Critique de livre: «  Les batailles de l’Inde de Kurukshetra à Balakot  »

Ce livre peut être lu à différents niveaux, le premier étant naturellement un récit des batailles et le suivant, plus important encore, est le fil qui parcourt ces batailles en tirant des leçons qui sont pertinentes encore aujourd'hui.Ce livre peut être lu à différents niveaux, le premier étant naturellement un récit des batailles et le suivant, plus important encore, est le fil qui parcourt ces batailles en tirant des leçons qui sont pertinentes encore aujourd’hui.

Par le Gén. De division Jagatbir Singh (RETD)

Le colonel Ajay Singh et son épouse Monisha Naik Singh ont écrit ce qui peut être considéré comme le récit le plus complet des batailles de l’Inde couvrant 42 des batailles les plus importantes de l’Inde sur cinq mille ans, depuis la bataille épique de Kurukshetra jusqu’à Balakot en 2019. Chaque bataille prend vie. comme une histoire individuelle, avec des cartes et des images.

Ce livre peut être lu à différents niveaux, le premier étant naturellement un récit des batailles et le suivant, plus important encore, est le fil qui parcourt ces batailles en tirant des leçons qui sont pertinentes encore aujourd’hui. Cela aidera à comprendre à la fois le caractère et la nature du conflit et fournira des orientations pour l’avenir.

Ajay indique clairement dans la préface elle-même: «Les guerriers indiens étaient invariablement habiles et individuellement très courageux et courageux. Mais les chefs militaires ont négligé la structure organisationnelle de leurs armées. Ils ne se sont pas adaptés aux nouveaux concepts de la guerre et sont souvent restés enracinés dans le passé. Ils n’ont pas non plus embrassé la technologie…. Ils étaient toujours trop occupés à se battre entre eux au lieu d’un étranger. Et c’était la cause de leur défaite et des siècles d’assujettissement qui ont suivi.

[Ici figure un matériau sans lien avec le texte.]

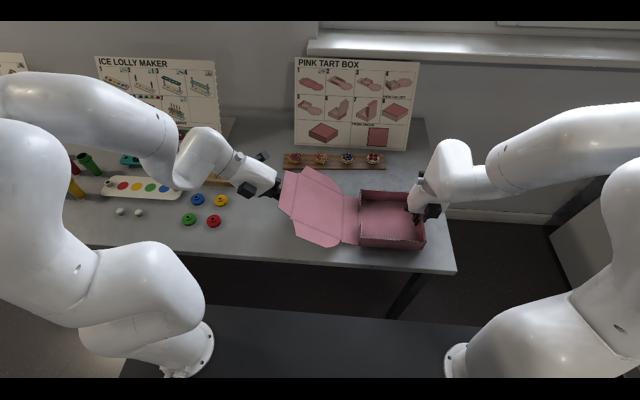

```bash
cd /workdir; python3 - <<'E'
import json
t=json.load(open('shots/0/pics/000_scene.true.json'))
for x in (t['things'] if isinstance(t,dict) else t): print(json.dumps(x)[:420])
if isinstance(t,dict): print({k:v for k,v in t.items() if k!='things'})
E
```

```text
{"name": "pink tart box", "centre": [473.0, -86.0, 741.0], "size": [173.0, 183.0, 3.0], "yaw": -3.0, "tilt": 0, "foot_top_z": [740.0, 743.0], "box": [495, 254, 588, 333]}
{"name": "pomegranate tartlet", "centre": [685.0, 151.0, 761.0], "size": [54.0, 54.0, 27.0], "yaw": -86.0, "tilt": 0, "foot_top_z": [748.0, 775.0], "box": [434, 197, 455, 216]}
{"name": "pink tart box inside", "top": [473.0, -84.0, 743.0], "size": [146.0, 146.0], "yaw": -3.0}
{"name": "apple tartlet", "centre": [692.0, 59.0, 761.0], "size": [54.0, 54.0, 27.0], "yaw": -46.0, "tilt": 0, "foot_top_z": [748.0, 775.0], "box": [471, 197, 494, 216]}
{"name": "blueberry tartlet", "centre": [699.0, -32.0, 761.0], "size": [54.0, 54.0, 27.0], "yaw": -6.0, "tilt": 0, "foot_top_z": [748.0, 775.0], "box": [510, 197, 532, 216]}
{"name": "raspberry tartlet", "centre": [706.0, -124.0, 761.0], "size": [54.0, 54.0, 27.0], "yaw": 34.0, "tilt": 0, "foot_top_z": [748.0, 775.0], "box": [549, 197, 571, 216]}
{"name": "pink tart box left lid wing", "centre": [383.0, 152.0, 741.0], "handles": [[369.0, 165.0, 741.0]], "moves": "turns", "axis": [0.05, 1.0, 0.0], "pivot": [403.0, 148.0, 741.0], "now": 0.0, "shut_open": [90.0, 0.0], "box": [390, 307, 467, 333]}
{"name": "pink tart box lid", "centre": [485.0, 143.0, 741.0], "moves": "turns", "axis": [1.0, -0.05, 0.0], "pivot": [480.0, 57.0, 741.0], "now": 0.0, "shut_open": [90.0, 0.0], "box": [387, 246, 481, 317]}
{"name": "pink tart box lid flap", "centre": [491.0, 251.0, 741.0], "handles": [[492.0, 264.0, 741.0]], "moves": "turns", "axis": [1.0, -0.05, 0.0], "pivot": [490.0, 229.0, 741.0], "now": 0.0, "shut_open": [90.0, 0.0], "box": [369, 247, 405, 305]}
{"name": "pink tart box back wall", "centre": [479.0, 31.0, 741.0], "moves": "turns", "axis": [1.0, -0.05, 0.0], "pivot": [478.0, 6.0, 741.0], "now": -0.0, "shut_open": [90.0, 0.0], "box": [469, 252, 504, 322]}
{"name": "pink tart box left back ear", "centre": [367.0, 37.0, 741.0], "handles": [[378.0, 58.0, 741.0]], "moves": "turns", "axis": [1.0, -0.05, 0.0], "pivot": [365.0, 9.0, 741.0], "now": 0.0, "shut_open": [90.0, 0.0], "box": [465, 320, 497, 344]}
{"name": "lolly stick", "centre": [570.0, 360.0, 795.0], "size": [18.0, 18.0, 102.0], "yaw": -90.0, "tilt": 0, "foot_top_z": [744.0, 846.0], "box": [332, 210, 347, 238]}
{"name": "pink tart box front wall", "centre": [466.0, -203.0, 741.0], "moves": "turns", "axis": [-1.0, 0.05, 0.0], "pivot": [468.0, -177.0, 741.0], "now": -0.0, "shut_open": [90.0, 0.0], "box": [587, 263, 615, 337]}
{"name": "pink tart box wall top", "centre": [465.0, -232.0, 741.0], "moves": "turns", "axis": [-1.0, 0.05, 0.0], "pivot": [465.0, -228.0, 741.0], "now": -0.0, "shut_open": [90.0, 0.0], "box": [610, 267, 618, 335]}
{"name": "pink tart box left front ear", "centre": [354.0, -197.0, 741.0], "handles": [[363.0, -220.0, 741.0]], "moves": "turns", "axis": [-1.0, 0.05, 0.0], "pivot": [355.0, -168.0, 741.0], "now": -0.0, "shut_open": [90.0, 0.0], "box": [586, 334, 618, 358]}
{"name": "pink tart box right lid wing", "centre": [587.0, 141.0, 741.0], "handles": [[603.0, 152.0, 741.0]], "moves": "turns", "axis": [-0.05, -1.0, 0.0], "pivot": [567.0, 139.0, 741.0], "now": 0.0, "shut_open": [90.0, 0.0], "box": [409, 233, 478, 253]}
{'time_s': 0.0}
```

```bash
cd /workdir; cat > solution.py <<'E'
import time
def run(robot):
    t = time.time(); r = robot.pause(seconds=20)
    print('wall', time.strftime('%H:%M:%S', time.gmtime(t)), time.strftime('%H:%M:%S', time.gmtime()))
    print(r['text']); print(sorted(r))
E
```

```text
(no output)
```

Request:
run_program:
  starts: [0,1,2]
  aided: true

La plupart des batailles décrites dans le livre donnent un message singulier: la victoire favorise celui qui utilise la mobilité dans la guerre et innove dans les concepts. Tel était le secret des succès des forces armées indiennes dans l’époque de l’après-indépendance. L’emploi de chars à Zoji-la en 1948, le mouvement rapide vers Dhaka – correctement identifié comme le centre de gravité – en utilisant des troupes aéroportées – et récemment dans la frappe chirurgicale à Balakot – ont tous contribué à la victoire après la victoire.

À Kurukshetra, les deux commandants suprêmes se sont rencontrés et ont élaboré des «règles de conduite éthique», «Dharmayuddha», pour une guerre de dix-huit jours de grande mort et de destruction. Pourtant, tous les participants ont enfreint les règles du dharma et l’ont tordu pour convenir à leurs fins. Cependant, «le concept du dharma et de ne combattre que les guerres justes» est resté dans la psyché indienne pendant des siècles par la suite.

Alexander a affronté son ennemi le plus redoutable Porus en 326 avant JC, le premier combat enregistré entre un dirigeant indien et un envahisseur étranger. Le livre parle d’un pari dangereux qu’Alexandre a pris en traversant la rivière Jhelum à Adnana. Pourtant, il fait ressortir que les Indiens ont en fait brisé la formidable phalange grecque et les ont combattus jusqu’à l’arrêt. Les Grecs les ont enregistrés comme «l’ennemi le plus courageux auquel nous ayons fait face».

La défaite de Tarain en 1192, considérée comme le «tournant de l’histoire de l’Inde», a eu lieu, car Prithviraj Chauhan est devenu trop confiant après sa victoire dans la première bataille. À peine un an plus tard, les Rajput étaient tout simplement submergés par des incendies et des manœuvres rapides. Ils étaient toujours enracinés dans les concepts conventionnels et l’Inde en a payé un prix terrible.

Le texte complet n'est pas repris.